One of the more puzzling aspects of the China Internet stock boom has been the general lack of interest in ChinaCache International (CCIH). Well until the stock recently got a major boost from limited publicity.
Anybody following the original China Internet boom back in 2010 might recall that ChinaCache had a hugely successful IPO that soared 100%. The 'Akamai of China' quickly collapsed on the fears of fraud that hit every Chinese stock for the next couple of years. The stock has now doubled in the last month; yet it still trades at industry low multiples by an extreme margin.
Though the stock soared on the IPO back in Oct. 2010, it never held the price unlike some of the other China stocks. The leading provider of Internet content and application delivery services quickly reached $35 after a month of trading, but the stock plunged all the way into the $3s within a year.
Though the company has struggled off and on to generate profits since the IPO, it has continued to report decent growth. The amazing part is that Seeking Alpha hasn't had an article published on this stock since Stone Fox Capital back on Oct. 3, 2010 (see ChinaCache International IPO Pops 100%: Small Investors Left Out Again). Interesting to read the suggestion that paying $15 back three years ago would've been ideal instead of the $30 that the stock reached on the opening day. Ironically though, the company continues to grow at 30% while the market would've let you purchase it for only $5 last month. The stock was so ignored last year that it even regularly traded less than 10,000 shares on a daily basis. See the below daily totals from a particularly weak period back in June last year:
Two Compelling Charts
One doesn't have to look much further than a couple of charts on revenue growth and multiples comparing Chinese Internet stocks to see why ChinaCache could be one of the most undervalued stocks in the tech sector. Pulling up the numbers for Baidu (BIDU), Sina (SINA), Sohu.com (SOHU), Qihoo 360 Technology (QIHU), and Youku Tudou (YOKU) one can quickly see a disconnect in the group.

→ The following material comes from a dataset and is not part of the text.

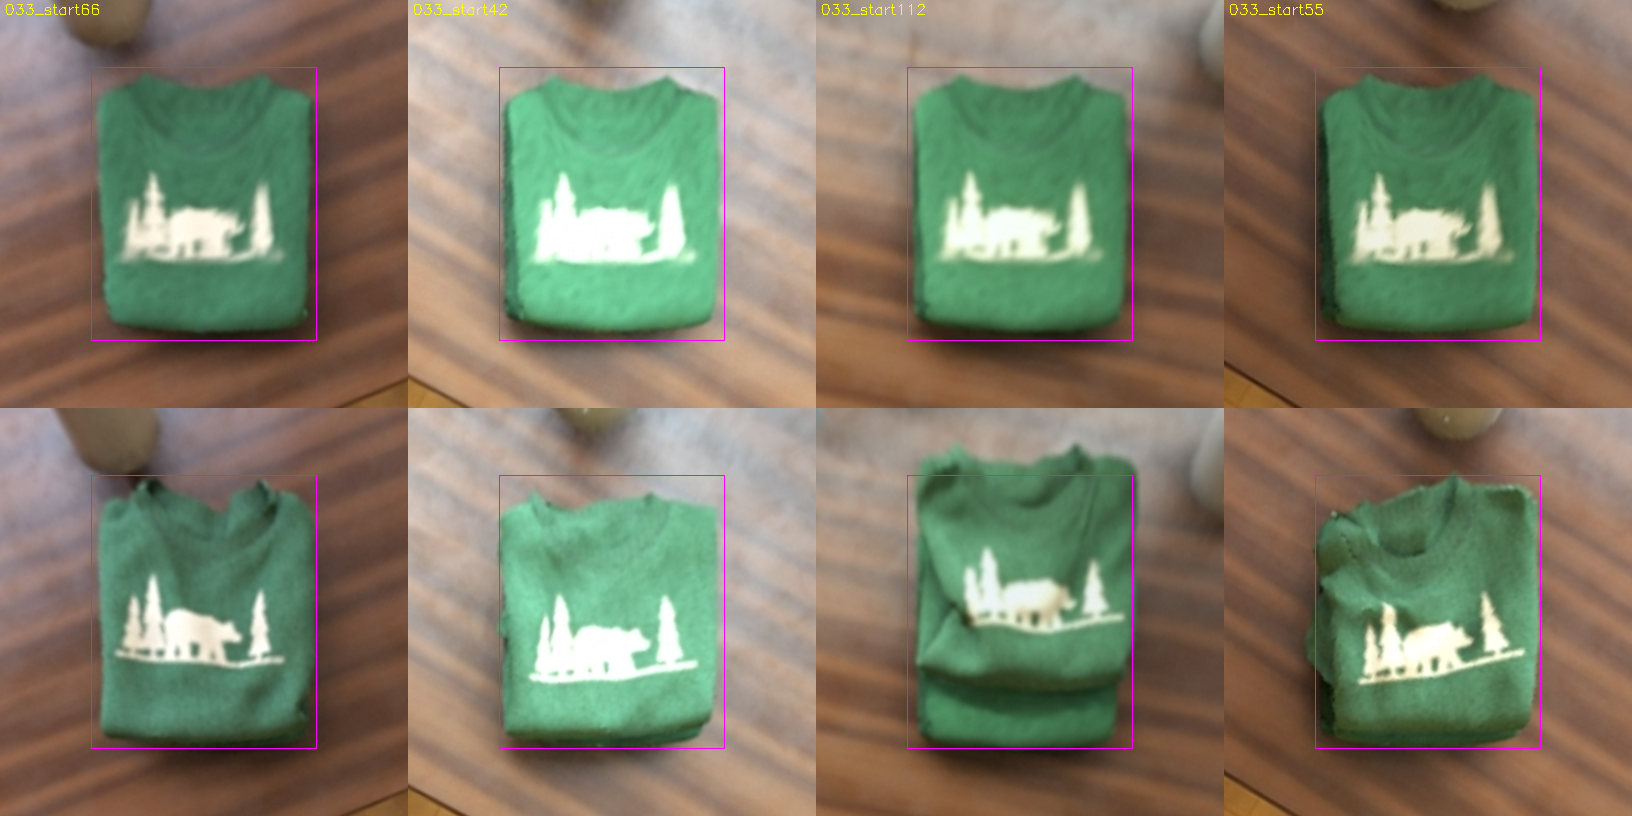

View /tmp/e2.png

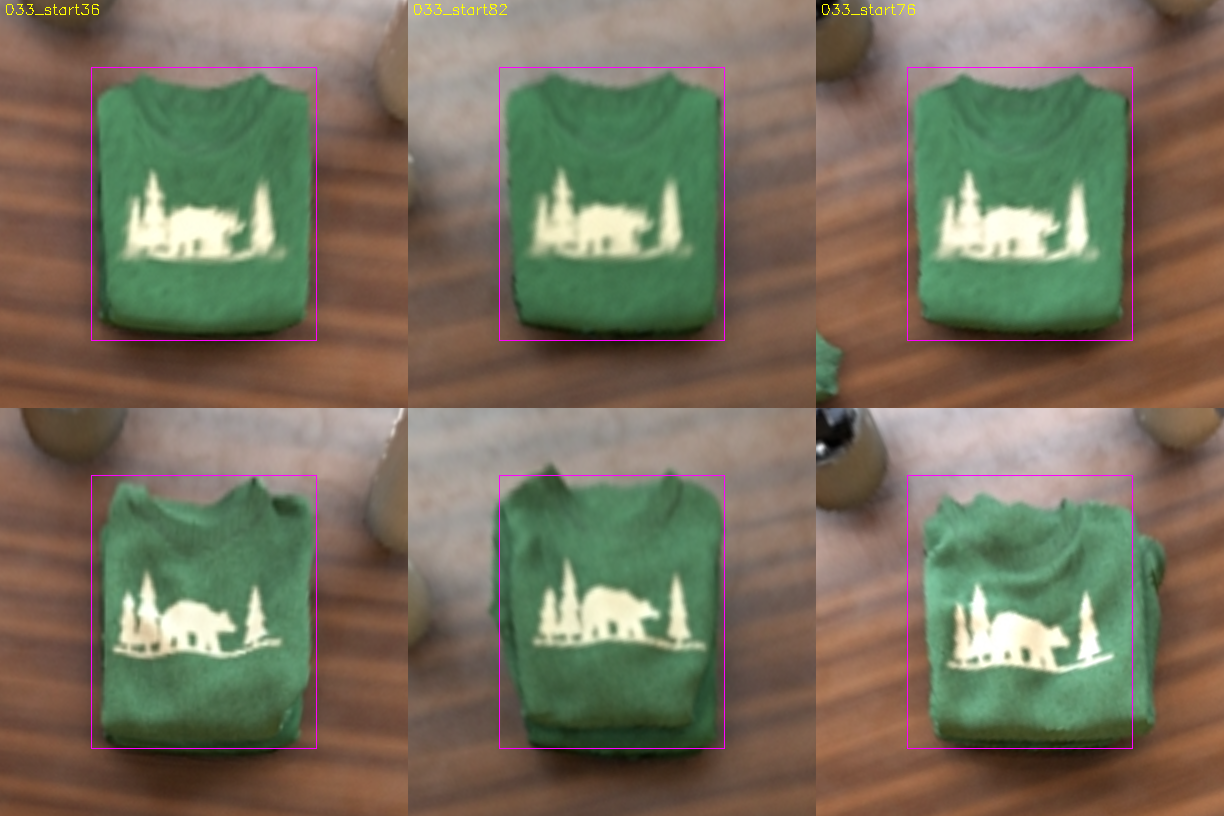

The first chart to review is the quarterly revenue growth rates over the last couple of years. Without looking at the names, investors would probably not see any major laggards other than maybe the one only showing 20% growth.
While that growth isn't horrible in its own right, it belongs to Sina. The interesting part is that ChinaCache has growth that gets close to that of Baidu.
The second chart gets interesting with the comparison of the forward sales multiples. This multiple is good for a quick way to analyze valuations amongst a group. It doesn't factor any differences in margins and profits or account for different growth rates. The previous chart though showed that a distinction should exist possibly with the 100% growers of Qihoo and Youku Tudou.
The chart though shows a group of stocks trading at multiples between nearly 7x forward revenues and over 11x those revenues. Two stocks trade at substantially lower multiples that surprisingly includes ChinaCache.
The Dirty Details
Even after the massive rise, ChinaCache is only worth $200 million with revenues expected to reach right around $200 million next year. The analyst estimates are very limited on this stock but the company is forecasting over 30% growth for Q313. Revenues are expected to reach $44 million for the quarter, but the most important news of the year might just have been the cloud services deal with Microsoft (MSFT).
With a lack of analyst coverage and investor interest, the stock languished for nearly three years. Possibly the deal to integrate its self-service CDN services with Windows Azure China provided a level of legitimacy that any analyst couldn't provide.
By all appearances the market forgot about ChinaCache. It doesn't get the attention of the hot stocks like Baidu or Qihoo and it doesn't have the excitement of any social media or wireless aspects. It doesn't have the old school trust of stocks like Sina or Sohu.com either. Not to mention the stock reached a valuation level of below $100 million that likely caused investors to stay away. The other stocks all maintained valuations in the billions that attracted hedge fund investors and more analysts that decreased the likelihood of fraud and kept investors interested.
Based purely on the numbers, ChinaCache could logically reach a revenue multiple of 5. It seems improbable to suggest a 400% gain, but the revenue growth and potential in China backs up that speculation. The only apparent catalyst needed is confidence by the investor community that might have occurred when Microsoft signed on.